Раскинувшийся подобно грозному дракону, это новое комнатное растение, «древовидный» книжный папоротник постоянно расширяющихся научных интересов, разрастается, пускает извивающиеся корневые побеги, ищущие питательную среду, и «материализует», по словам Пастернака, «тему его научной работы», в которой нечто похожее на лейбницевское «органическое тело» – «всякое органическое тело живого существа […] своего рода божественная машина, или естественный автомат, который бесконечно превосходит все автоматы искусственные» (Лейбниц 1982, 423), – противостоит логическому миру философии Канта и Когена. Иными словами, комната отражает не просто изучение философии, а описание интеллектуальных составляющих двух семинаров, на которые Пастернак записывается в Марбурге. И в таком случае возникает неизбежный вопрос: не рисует ли здесь Пастернак, пусть бегло, сам процесс размышлений как разрастающееся живое органическое тело, требующее питания и ухода и представляющее угрозу абстрактной и логической деятельности разума?

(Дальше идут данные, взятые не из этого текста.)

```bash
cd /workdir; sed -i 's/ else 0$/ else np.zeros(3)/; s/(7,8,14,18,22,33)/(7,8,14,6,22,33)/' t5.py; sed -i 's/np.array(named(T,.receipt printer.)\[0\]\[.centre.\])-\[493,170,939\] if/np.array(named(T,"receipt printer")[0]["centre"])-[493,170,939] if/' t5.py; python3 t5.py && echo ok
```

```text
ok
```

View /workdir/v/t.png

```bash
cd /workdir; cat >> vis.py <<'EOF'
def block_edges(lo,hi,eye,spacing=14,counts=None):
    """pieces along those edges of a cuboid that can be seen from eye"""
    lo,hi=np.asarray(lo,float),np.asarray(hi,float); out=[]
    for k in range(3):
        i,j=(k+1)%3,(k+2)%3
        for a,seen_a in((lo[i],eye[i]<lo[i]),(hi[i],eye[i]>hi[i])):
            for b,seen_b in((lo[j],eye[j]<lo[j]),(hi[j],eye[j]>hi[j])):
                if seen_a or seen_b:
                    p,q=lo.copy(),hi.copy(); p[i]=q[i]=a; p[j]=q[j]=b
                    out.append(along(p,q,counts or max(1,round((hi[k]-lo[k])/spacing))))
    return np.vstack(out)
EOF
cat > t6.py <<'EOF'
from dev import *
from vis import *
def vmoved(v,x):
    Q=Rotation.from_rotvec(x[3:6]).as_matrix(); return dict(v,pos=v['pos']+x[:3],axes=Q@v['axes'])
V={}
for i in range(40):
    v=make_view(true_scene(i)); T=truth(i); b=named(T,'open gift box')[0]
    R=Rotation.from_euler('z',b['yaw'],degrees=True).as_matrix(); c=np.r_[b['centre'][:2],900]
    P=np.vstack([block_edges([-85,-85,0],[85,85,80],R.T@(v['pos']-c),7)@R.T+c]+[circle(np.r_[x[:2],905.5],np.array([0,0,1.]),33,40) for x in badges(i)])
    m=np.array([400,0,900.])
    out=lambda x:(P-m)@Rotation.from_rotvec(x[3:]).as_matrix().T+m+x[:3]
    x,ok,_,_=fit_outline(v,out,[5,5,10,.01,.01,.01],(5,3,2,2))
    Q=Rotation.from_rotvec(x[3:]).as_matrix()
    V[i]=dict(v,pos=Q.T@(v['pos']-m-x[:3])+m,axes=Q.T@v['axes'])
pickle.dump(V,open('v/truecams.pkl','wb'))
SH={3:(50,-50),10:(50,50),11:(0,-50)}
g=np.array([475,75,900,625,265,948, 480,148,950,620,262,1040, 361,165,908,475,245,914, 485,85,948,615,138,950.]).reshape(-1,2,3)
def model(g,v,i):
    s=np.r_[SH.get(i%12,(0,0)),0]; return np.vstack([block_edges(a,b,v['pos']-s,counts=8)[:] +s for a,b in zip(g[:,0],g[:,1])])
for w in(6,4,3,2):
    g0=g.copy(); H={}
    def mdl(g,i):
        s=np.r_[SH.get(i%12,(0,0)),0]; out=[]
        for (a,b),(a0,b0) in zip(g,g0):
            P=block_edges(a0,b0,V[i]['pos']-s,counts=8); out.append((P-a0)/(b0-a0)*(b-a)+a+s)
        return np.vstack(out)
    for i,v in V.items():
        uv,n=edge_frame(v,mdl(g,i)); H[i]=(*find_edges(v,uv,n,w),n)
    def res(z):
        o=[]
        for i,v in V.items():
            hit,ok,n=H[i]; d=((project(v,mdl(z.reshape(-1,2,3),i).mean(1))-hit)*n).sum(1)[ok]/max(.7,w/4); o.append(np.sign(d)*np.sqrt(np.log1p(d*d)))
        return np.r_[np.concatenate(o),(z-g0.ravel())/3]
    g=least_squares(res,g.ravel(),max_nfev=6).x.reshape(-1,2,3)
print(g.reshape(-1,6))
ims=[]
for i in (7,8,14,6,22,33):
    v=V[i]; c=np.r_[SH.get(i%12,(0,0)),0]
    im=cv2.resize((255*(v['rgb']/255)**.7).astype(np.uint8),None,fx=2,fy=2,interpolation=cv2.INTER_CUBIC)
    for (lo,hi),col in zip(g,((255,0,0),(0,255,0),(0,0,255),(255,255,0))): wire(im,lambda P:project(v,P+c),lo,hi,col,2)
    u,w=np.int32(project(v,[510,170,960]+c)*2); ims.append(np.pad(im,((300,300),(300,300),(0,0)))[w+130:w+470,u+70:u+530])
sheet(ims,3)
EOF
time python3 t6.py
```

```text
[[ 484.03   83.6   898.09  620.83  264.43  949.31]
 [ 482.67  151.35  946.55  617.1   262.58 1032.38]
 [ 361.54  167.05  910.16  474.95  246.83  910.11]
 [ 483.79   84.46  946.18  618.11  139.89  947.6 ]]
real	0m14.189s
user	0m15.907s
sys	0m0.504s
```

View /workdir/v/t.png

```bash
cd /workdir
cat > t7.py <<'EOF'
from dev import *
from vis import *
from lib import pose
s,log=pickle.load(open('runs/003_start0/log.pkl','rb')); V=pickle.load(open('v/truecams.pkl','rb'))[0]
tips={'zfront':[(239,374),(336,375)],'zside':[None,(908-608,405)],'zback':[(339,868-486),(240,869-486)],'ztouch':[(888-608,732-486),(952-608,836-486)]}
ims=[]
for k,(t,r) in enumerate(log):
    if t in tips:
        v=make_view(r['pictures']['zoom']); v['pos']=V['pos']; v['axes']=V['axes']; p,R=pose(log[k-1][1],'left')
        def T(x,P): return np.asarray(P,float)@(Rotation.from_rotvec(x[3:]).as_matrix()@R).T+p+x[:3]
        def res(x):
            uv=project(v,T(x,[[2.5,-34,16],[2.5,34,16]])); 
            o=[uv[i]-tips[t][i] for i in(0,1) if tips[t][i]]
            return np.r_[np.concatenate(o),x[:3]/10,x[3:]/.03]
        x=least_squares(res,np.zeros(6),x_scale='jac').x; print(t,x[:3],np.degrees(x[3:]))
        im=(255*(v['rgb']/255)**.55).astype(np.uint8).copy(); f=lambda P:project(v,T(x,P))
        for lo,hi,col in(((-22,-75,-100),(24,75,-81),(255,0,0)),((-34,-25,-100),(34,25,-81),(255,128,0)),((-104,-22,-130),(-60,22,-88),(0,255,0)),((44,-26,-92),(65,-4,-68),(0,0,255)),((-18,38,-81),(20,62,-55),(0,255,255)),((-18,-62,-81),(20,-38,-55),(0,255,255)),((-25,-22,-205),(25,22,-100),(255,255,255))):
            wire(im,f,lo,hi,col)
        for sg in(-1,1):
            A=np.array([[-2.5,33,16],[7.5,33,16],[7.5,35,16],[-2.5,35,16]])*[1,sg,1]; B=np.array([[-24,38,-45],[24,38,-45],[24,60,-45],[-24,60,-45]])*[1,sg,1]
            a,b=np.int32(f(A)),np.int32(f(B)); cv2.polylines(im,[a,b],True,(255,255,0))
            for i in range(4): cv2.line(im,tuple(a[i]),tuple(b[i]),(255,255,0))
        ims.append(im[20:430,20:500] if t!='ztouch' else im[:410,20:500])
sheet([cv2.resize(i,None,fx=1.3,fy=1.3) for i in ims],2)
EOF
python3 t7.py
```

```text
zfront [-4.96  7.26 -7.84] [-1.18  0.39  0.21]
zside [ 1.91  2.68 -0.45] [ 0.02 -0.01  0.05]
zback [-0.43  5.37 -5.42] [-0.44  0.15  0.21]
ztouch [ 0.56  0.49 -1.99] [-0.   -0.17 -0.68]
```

Заметим, что этот как бы скрытый и одновременно явно обозначенный контраст между «лиственными разворотами» книг и неорганическим мышлением, характерным для философии Канта и его последователей, навсегда сохранится в произведениях Пастернака. Даже беглое и самое поверхностное знакомство с его образной системой позволяет сделать вывод о том, что он предпочитает не противопоставлять, а объединять мир природы и неорганические формы мысли, рассматривая их в рамках единого органического процесса и отказываясь проводить различия между ними [28]. Так, в ранних стихотворениях 1913 года «Эдем» и «Лесное» голос поэта можно услышать в разговорах леса [29]: «Я историческим лицом вошел в семью лесин» (I: 64) [30]. И он с полной уверенностью заявляет, что сам является непосредственным выразителем изначально беззвучных процессов в природе [31], поскольку даже сырость травы и густота листвы в непроходимом лесу живут и обретают свой голос через его творчество:
Лишенный слов – стоглавый бор
То – хор, то – одинокий некто…
Я – уст безвестных разговор,
Я – столп дремучих диалектов (I: 327).
В его поздней прозе мы продолжаем видеть то же ясное и четкое сопоставление процессов умственного труда с созреванием природных сил. Мы припоминаем, например, что любовь Юрия Живаго к Ларе становится еще пронзительнее благодаря ее способности читать «так, точно это не высшая деятельность человека, а нечто простейшее, доступное животным» (IV: 291). И, именно это потенциальное единство между реальностью, доступной разуму, и живой природой предстает в «Охранной грамоте» как объяснение ухода от философии Марбурга. И несмотря на незавершенность этого (словно наскоро) эскизно намеченного образа, мы уже видим зарисовки «ризомы» Делёза и Гваттари – понятия, которое эти современные философы, оппонирующие Канту, сформулируют гораздо позднее, как «победное вторжение растительного в нас» (Deleuze, Guattari 1987, 12).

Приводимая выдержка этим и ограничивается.